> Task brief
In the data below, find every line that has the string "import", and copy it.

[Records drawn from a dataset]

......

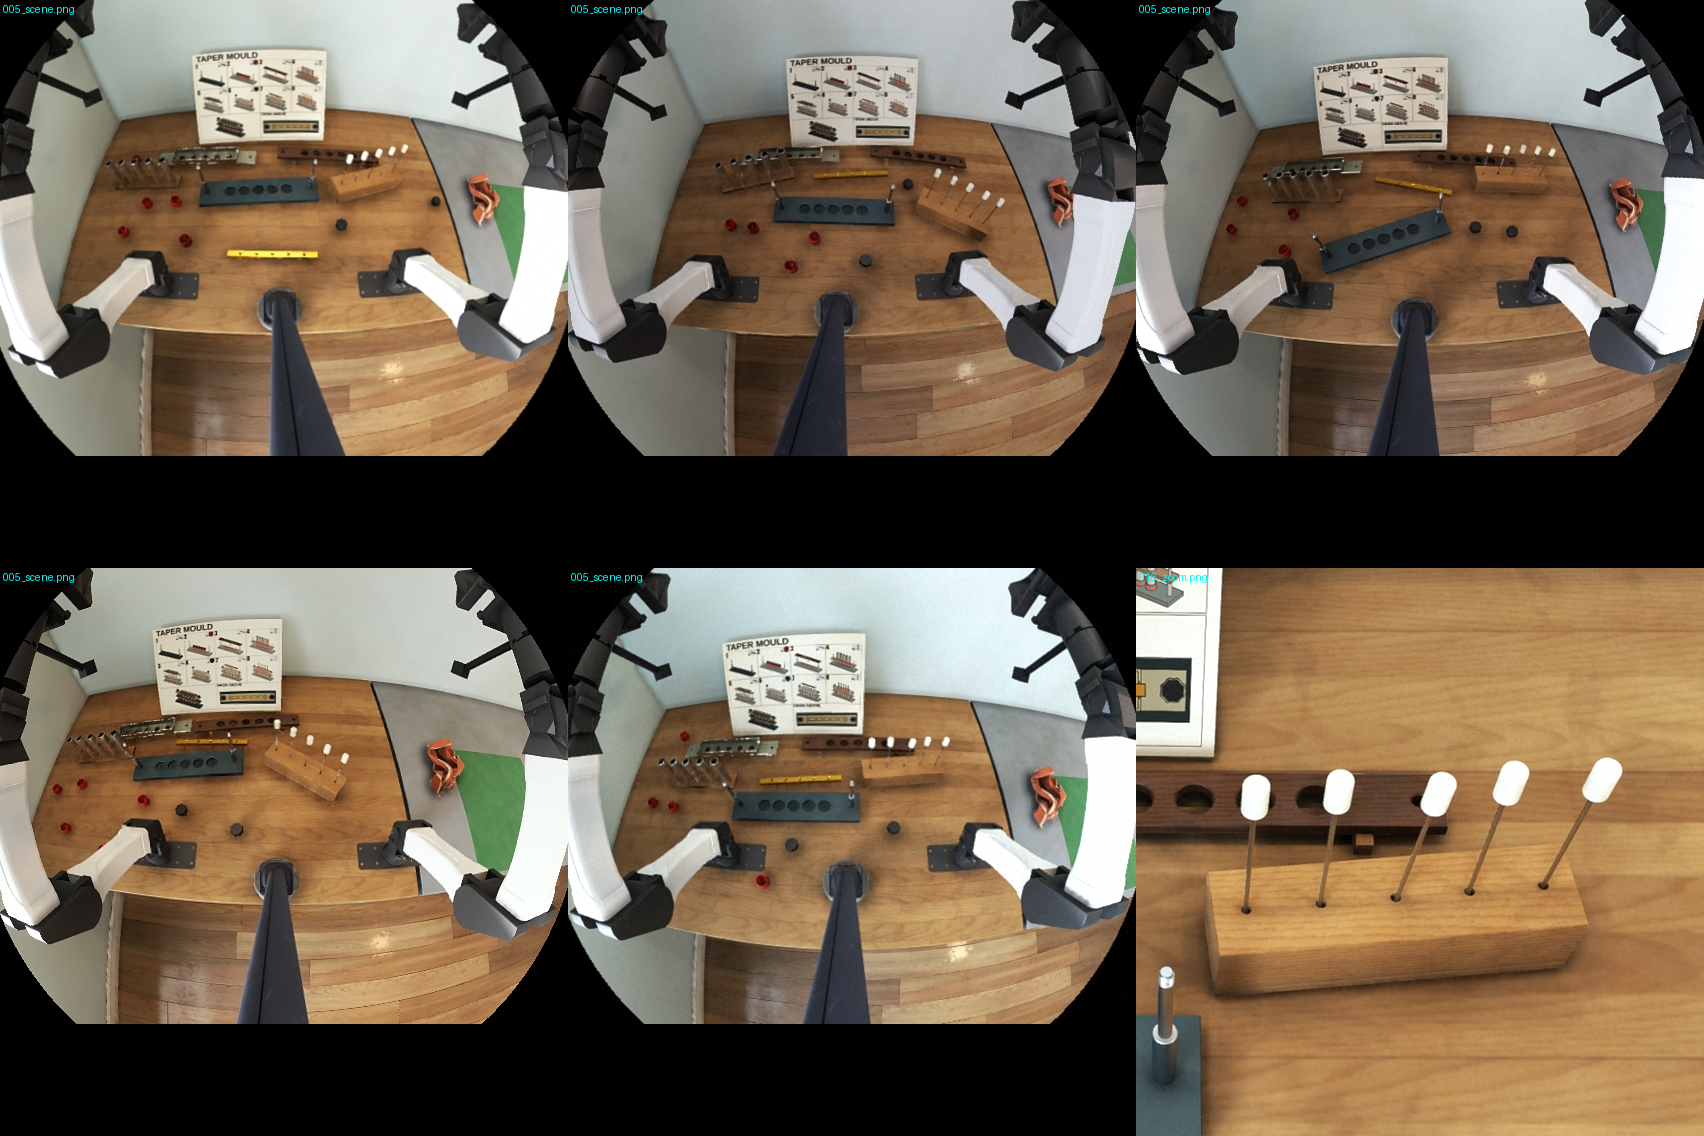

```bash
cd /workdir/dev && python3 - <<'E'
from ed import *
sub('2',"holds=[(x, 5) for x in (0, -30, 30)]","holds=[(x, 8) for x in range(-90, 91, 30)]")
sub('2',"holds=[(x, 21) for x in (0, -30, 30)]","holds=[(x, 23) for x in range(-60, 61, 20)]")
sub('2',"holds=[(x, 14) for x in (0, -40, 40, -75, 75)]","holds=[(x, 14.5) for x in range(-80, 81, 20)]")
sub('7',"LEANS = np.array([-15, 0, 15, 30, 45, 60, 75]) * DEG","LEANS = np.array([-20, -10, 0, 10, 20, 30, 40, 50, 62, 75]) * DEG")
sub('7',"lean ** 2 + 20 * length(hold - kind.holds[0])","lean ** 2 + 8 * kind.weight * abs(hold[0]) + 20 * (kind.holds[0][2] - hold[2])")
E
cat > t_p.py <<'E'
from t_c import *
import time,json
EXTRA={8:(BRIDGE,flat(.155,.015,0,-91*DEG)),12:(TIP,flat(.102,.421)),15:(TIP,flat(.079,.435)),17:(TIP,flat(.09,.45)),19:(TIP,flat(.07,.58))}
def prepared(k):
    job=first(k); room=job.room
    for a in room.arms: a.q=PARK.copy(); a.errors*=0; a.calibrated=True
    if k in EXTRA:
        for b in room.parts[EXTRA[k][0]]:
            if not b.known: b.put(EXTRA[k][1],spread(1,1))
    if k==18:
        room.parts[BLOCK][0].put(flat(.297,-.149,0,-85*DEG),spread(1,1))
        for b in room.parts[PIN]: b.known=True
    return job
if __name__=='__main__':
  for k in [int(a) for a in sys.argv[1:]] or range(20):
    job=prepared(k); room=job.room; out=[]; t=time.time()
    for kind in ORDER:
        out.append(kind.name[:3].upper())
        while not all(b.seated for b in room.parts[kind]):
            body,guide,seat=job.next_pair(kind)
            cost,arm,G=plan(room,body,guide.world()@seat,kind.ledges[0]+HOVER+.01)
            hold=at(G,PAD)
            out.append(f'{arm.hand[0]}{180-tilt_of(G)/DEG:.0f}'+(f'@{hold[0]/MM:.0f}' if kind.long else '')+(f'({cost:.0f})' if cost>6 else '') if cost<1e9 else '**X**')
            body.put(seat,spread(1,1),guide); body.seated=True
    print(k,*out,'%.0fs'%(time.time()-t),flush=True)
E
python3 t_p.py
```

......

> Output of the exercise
from ed import *
from t_c import *
import time,json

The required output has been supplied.